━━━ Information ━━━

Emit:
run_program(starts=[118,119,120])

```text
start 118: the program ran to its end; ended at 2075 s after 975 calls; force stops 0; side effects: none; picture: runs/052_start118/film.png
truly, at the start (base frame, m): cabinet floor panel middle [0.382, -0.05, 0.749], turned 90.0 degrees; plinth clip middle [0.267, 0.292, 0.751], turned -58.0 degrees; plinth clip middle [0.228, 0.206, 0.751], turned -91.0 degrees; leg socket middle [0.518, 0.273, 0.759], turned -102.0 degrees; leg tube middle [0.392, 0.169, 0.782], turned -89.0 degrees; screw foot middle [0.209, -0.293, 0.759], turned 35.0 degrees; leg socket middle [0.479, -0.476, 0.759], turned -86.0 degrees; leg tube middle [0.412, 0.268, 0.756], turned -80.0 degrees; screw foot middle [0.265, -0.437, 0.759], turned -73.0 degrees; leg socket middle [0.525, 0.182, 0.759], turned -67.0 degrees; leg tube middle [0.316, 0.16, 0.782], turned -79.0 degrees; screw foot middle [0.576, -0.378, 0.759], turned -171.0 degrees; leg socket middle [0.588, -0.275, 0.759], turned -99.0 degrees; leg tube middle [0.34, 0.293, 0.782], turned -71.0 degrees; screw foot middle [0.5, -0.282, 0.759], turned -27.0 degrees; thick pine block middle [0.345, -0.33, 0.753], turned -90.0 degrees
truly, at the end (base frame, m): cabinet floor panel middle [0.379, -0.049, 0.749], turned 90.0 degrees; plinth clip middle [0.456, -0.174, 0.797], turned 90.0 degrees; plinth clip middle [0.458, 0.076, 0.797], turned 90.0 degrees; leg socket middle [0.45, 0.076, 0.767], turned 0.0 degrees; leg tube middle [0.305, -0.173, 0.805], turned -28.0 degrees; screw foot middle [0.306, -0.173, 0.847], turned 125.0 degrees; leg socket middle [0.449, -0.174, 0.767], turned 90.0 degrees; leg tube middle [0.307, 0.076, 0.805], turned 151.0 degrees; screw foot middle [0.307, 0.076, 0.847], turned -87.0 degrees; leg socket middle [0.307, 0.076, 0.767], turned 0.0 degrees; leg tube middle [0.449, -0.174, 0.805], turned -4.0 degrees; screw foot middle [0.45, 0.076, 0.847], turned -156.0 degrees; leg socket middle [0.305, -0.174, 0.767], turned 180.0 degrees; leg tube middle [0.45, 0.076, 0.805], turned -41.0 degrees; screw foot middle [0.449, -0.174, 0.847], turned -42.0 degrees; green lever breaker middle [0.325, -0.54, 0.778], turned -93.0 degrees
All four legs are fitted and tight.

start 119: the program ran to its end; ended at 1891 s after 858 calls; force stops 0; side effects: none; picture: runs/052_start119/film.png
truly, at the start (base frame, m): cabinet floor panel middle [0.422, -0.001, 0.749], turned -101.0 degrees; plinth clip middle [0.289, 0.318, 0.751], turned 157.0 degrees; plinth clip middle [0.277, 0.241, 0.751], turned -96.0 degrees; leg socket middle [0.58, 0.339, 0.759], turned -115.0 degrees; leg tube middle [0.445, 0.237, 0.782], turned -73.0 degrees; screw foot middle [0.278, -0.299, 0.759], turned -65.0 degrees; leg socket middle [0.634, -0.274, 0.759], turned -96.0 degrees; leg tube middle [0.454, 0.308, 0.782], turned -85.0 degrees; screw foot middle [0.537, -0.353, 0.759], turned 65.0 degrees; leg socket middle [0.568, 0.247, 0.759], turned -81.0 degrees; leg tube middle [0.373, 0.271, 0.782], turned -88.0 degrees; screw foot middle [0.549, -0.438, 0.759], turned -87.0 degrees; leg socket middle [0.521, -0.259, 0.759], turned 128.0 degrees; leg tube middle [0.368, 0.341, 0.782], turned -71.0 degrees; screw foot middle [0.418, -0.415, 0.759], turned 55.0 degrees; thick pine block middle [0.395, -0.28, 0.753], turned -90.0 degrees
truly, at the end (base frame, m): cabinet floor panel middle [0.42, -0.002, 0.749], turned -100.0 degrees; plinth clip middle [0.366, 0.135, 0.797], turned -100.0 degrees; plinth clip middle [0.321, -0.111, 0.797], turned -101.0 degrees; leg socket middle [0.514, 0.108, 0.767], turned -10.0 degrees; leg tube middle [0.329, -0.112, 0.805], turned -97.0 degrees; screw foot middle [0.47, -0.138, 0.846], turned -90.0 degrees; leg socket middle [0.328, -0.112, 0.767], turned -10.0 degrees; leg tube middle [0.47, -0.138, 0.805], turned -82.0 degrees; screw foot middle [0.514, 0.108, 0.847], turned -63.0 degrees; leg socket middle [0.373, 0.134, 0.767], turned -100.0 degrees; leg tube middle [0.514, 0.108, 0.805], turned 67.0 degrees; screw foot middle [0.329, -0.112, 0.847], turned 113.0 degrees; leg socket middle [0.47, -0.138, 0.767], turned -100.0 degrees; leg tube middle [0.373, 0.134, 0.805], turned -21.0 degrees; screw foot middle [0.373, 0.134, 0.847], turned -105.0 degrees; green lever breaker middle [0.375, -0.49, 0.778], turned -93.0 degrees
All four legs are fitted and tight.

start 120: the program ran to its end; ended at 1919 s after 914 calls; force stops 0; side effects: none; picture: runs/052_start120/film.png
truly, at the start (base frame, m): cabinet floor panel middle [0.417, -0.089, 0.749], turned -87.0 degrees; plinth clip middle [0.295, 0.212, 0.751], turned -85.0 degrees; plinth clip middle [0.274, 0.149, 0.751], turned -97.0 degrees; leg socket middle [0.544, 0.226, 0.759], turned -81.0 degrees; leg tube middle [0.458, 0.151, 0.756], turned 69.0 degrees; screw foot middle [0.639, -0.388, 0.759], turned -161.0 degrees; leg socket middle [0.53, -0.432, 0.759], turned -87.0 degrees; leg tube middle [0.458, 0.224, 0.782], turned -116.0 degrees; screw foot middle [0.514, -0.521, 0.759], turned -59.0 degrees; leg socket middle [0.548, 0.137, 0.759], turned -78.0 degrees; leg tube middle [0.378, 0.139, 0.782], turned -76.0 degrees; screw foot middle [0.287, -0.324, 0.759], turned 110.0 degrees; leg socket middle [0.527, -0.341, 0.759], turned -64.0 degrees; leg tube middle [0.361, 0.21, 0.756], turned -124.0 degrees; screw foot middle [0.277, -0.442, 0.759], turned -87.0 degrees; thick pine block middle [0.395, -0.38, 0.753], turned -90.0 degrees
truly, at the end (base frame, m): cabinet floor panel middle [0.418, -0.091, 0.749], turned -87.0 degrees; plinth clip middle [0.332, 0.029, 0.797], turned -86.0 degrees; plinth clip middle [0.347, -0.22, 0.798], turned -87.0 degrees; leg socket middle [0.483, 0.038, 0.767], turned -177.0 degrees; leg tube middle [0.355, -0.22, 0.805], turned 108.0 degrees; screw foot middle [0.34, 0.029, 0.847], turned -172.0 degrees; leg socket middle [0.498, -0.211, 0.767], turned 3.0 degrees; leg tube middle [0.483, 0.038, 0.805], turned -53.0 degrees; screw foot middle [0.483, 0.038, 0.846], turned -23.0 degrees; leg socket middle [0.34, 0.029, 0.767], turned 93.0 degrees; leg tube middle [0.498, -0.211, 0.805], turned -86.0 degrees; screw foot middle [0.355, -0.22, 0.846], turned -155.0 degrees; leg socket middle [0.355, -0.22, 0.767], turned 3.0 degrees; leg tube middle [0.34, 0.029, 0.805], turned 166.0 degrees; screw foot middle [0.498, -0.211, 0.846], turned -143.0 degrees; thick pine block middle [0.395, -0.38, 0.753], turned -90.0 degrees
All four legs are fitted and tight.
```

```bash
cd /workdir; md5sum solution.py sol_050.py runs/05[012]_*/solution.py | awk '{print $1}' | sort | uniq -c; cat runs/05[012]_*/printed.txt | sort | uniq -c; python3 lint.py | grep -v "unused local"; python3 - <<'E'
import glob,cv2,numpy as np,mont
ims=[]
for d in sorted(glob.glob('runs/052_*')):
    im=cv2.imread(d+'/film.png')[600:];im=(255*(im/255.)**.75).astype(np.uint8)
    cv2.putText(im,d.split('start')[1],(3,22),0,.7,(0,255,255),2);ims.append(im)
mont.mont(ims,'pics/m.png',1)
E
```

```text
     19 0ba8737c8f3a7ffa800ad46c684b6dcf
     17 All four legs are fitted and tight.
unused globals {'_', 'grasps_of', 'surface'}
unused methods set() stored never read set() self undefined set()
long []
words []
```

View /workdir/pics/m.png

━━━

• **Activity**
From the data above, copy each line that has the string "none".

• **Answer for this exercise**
start 118: the program ran to its end; ended at 2075 s after 975 calls; force stops 0; side effects: none; picture: runs/052_start118/film.png
start 119: the program ran to its end; ended at 1891 s after 858 calls; force stops 0; side effects: none; picture: runs/052_start119/film.png
start 120: the program ran to its end; ended at 1919 s after 914 calls; force stops 0; side effects: none; picture: runs/052_start120/film.png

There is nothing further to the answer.